-Nov. 7, 2024 Update: Changed maybe 2 or so wishes from good to bad. (I find the goood wishes to be boring, as the bad wishes can be manipulated in fun ways... but I have to keep the good wishes for there to be points!). Also changed the animation speeds to be faster for the most part
I noticed that with most group games, there's usually one or two students in a group who solve the answers or help the student whose turn it is to solve it. So, I decided to first have them do a worksheet in groups of four (without telling them there will be a game after) where each student will have four prompts that they must turn into the key sentence from Unit 6. "I wish........"
After that, there is a game.
-The scenario is that they are exploring the Cave of Wonders from Aladdin. In each passageway, there is a room with a lamp in the distance.
-It will either be a good lamp or a bad lamp. So wishes will either be good or bad. (With the exemption of "I wish I had a girlfriend" having two bad versions [this is to trick the male students into thinking that maybe the second one will be a good one and choose to keep it only for it to be bad. It has worked before in tricking them haha])
-A prompt will pop up and the group gives their answer to the prompt together.
-Then, they can choose if they want to keep the wish or give it to another group. (However, the same group can't be chosen twice in a row [ie. group 1 gives the wish to group 6, then group 2 also gives the wish to group 6]). If another group is chosen, they will also say the wish together
My JTE suggested I should incorporate a points system so if you'd like to use them too, I have a slide with points and rules. Adjust the points to your liking but I figured there should be some ups and downs to keeping or giving (ie. if you keep a good wish you get 2, but if you give a good wish to try and mess with another team, they get THREE points instead of the normal 2)
-For the boyfriend and girlfriend wish though, you can tell them that the wish is for a friend or something if they're not comfortable with the prompt.
-How to proceed through the slides-
-Click a number
-click for the person and sentence prompt to pop up
-click on the lamp silhouette/swirl to go to the genie screen
-the genie should pop up automatically
-click until the wish is granted and the "To Be Continued" sign pops up automatically
-click the home button to return to the numbers slide
I have triple checked and there shouldn't be any problems but let me know if there are. Also, the first screen was just something random I decided to do. I don't know why I put Pingu
Also, the worksheet is designed to be printed 4 pages on one sheet of A4 paper to be cut (to save paper and the students find it cute to have mini worksheets)
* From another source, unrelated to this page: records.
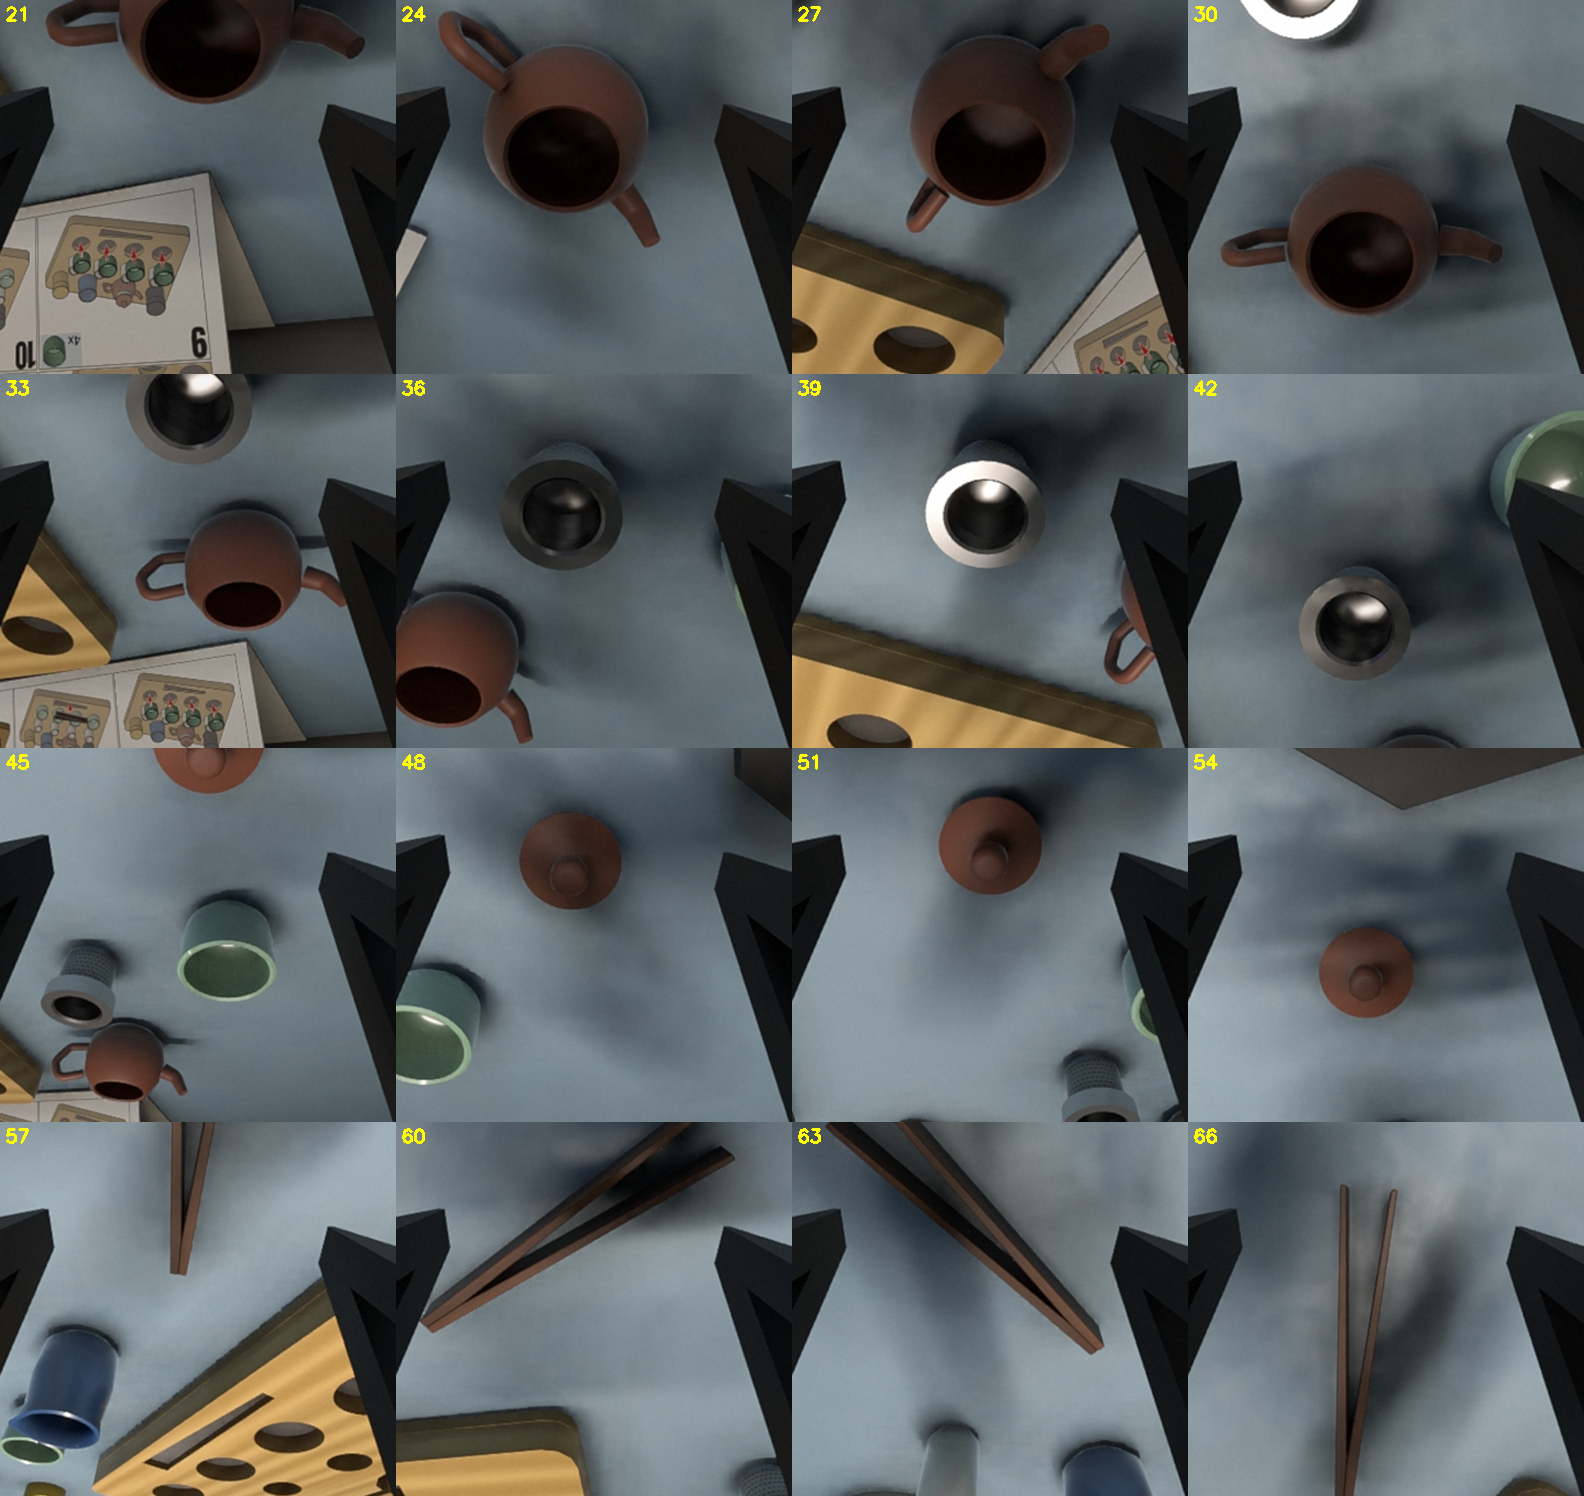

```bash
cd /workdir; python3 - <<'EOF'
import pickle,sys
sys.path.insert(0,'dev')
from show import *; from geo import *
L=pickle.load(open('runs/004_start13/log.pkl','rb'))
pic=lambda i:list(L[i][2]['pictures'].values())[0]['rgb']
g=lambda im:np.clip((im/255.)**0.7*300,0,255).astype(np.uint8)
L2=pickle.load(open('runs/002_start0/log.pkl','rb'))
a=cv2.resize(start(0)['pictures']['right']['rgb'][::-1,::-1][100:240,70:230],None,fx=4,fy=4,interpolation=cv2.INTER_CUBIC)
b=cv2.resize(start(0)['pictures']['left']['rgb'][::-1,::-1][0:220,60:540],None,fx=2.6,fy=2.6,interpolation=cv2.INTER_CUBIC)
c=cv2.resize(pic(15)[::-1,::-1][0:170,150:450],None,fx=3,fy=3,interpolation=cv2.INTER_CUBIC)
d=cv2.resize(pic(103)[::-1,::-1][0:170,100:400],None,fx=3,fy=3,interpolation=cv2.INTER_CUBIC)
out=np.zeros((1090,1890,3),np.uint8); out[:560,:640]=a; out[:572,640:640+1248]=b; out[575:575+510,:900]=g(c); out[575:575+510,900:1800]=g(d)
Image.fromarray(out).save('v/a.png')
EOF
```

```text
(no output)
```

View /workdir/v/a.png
NOTE: I'm not sure if this could also be done with each group having their own computer to use as I use powerpoint and my students have chromebooks. If the powerpoint works just fine as a google slide, then that's awesome and it would definitely be more fun if it's played in each group so more students get a chance to answer and keep or give wishes
This is really cool, can't wait to use it in class, the Pingu adds an essential flare of randomness! I rate it
This is the pinnacle of awsomeness. Thank you!
I'll be using this in my next class!
This looks amazing! I’ll be using this in my next class.
Thanks for this! I'll use it for my class nextweek!
I just played this with my class! They loved the animations and pingu.
It was also super nice that everyone had a different worksheet so it wasn't the same student speaking.
Thank you for this. I have a question: how do you decide which student or group will choose the cave? Do you do it in chronological order, such as group 1 chooses first, then group 2, and so on?
@chriswinter403 You can do it like that, or you can make the group leaders play janken and the winner goes first. Whatever you'd like really!
My classes loved this! thank you so much!!
Thank you very much for this! This is pretty solid and my class enjoyed it. Just onethought, When it comes to making the lamp animation for Genie and the Evil genie, I'd make the transition screen the same until one of them appears. I think it increases tension and attention with your students to happen next!
@ronron That's a good suggestion. I normally drew out my clicking of the lamp silhouette in the prompt screen for suspense. But having your suggestion would add more to that initial tension. I'm thinking of how to do it. Maybe, if I have time, I'm thinking of making the screen be like a first person view of them approaching the lamp, but it still being a silhouette with a blinding light behind it until the screen flashes white and the lamp is revealed.
Time is also a concern though (I never finished the game in my classes last year, so I decreased animation times a bit) so maybe I'll simplify that.